Security blogger and former Washington Post reporter Brian Krebs wrote on Sunday that users were identified using a flaw in Firefox 17, on which the Tor browser is based.

Rik Ferguson, vice-president of security research at Trend Micro, said he was awaiting further details to be made public as Marques is brought to trial, but that the takedown and related law enforcement "is great news for the campaign against child exploitation".

"The malicious code made a 'victim machine' which visited one of the compromised hidden sites, and requested a website on the 'visible' web, via HTTP, thereby exposing its real IP address. As the exploit did not deliver any malicious code, it is highly unlikely that this was a cybercriminal operation.

"It is a legitimate concern that users of child abuse material may simply go elsewhere, and as such the individual users should continue to be targeted by law enforcement globally. However, going after the people and organisations that really enable this content to be made available at all is a much more effective strategy."

In 2011, hacking collective Anonymous took down Freedom Hosting with a targeted DDos attack as part of an anti-paedophile campaign. Anonymous also published details of the accounts of 1,500 members of Lolita City, claiming Freedom Hosting was home to 100GB of child abuse material.

FBI conspiracy?

Users on the Tor sub-Reddit were suspicious about the news, dissecting the details of the vulnerability and pointing to a previous case where the FBI had taken over and maintained a site hosting child abuse material for two weeks in order to identify users.
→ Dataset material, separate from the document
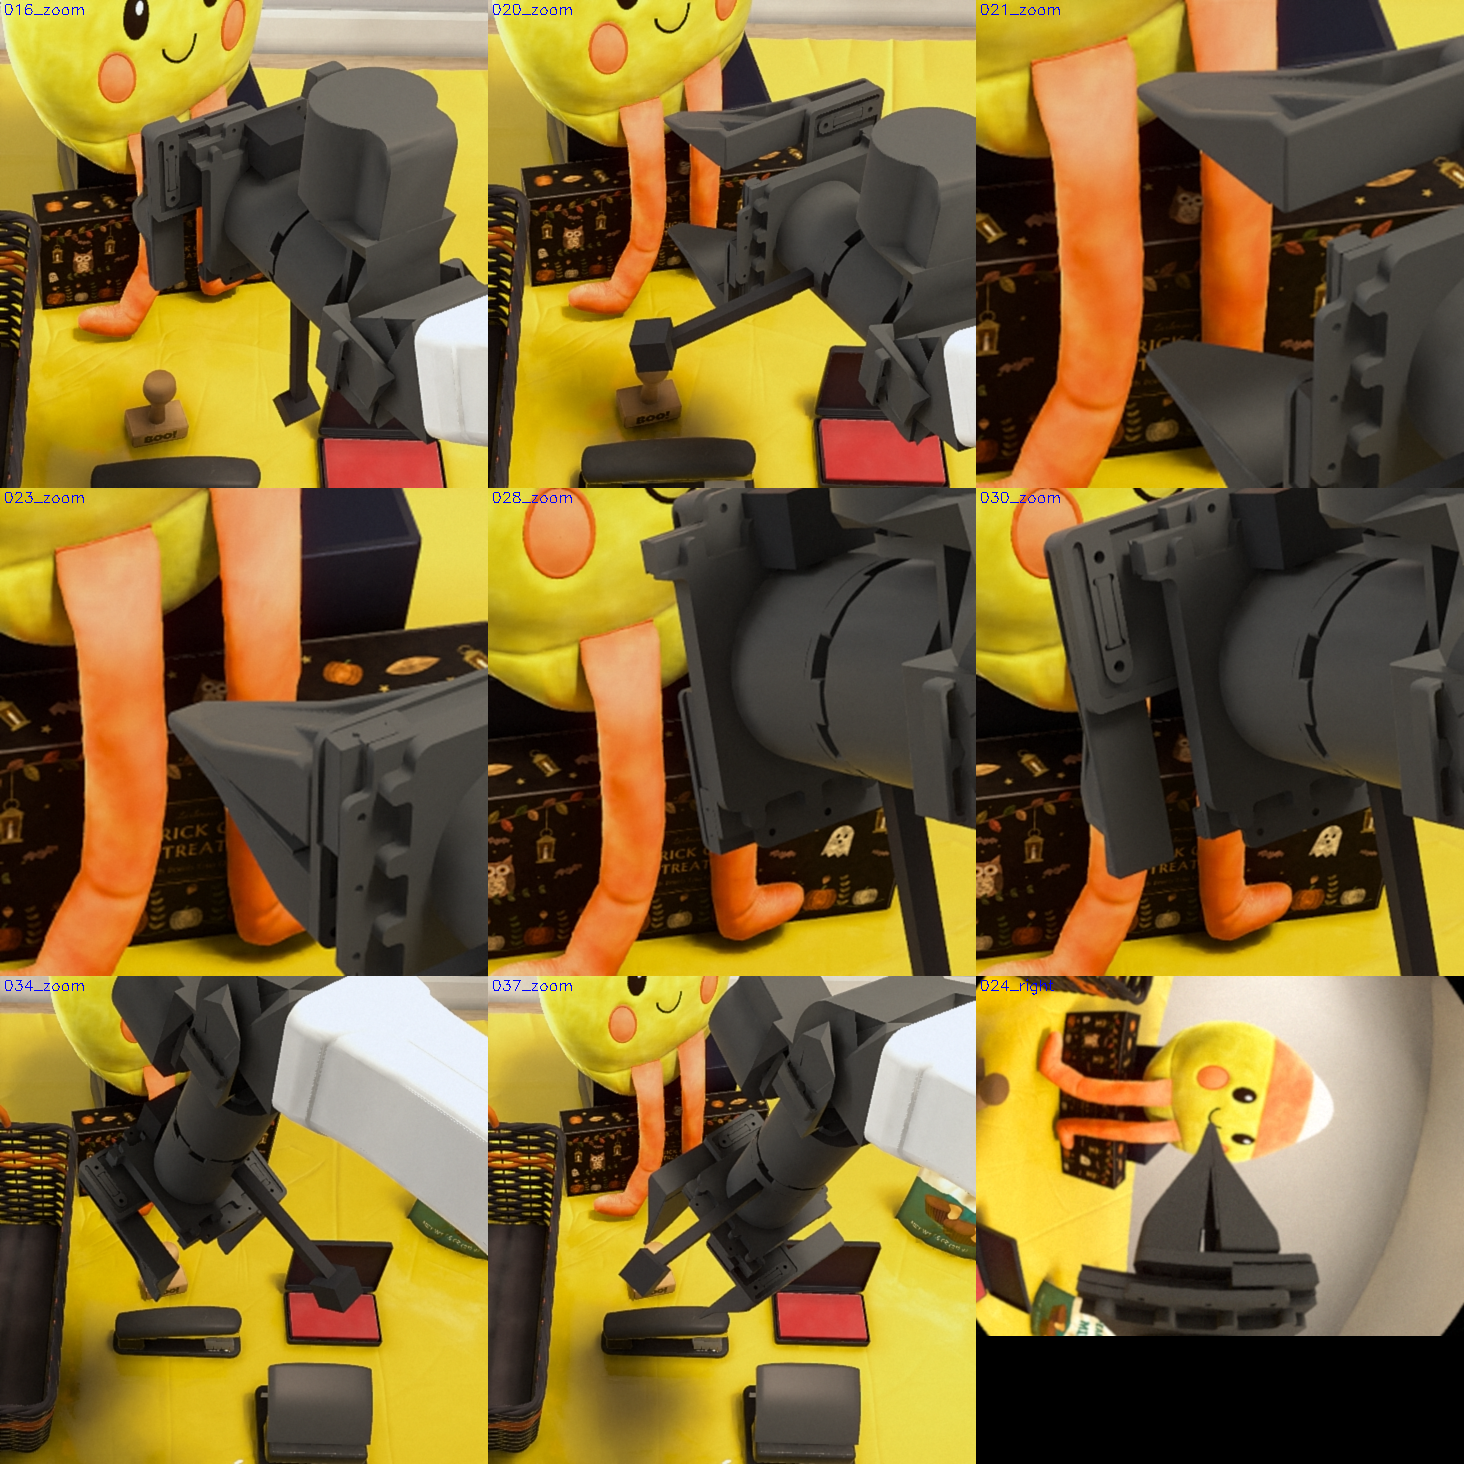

"FBI uploads malicious code on the deep web sites while everyone is off at Defcon. Talk about paying dirty," commented VarthDaTor. Defcon is an annual event in the US for security experts and hackers.

"The situation is serious," said gmerni. "They got the owner of FH and now they're going after all of us. Half the onion sites were hosted on FH! Disable Javascript in your Tor browser for the sake of your own safety."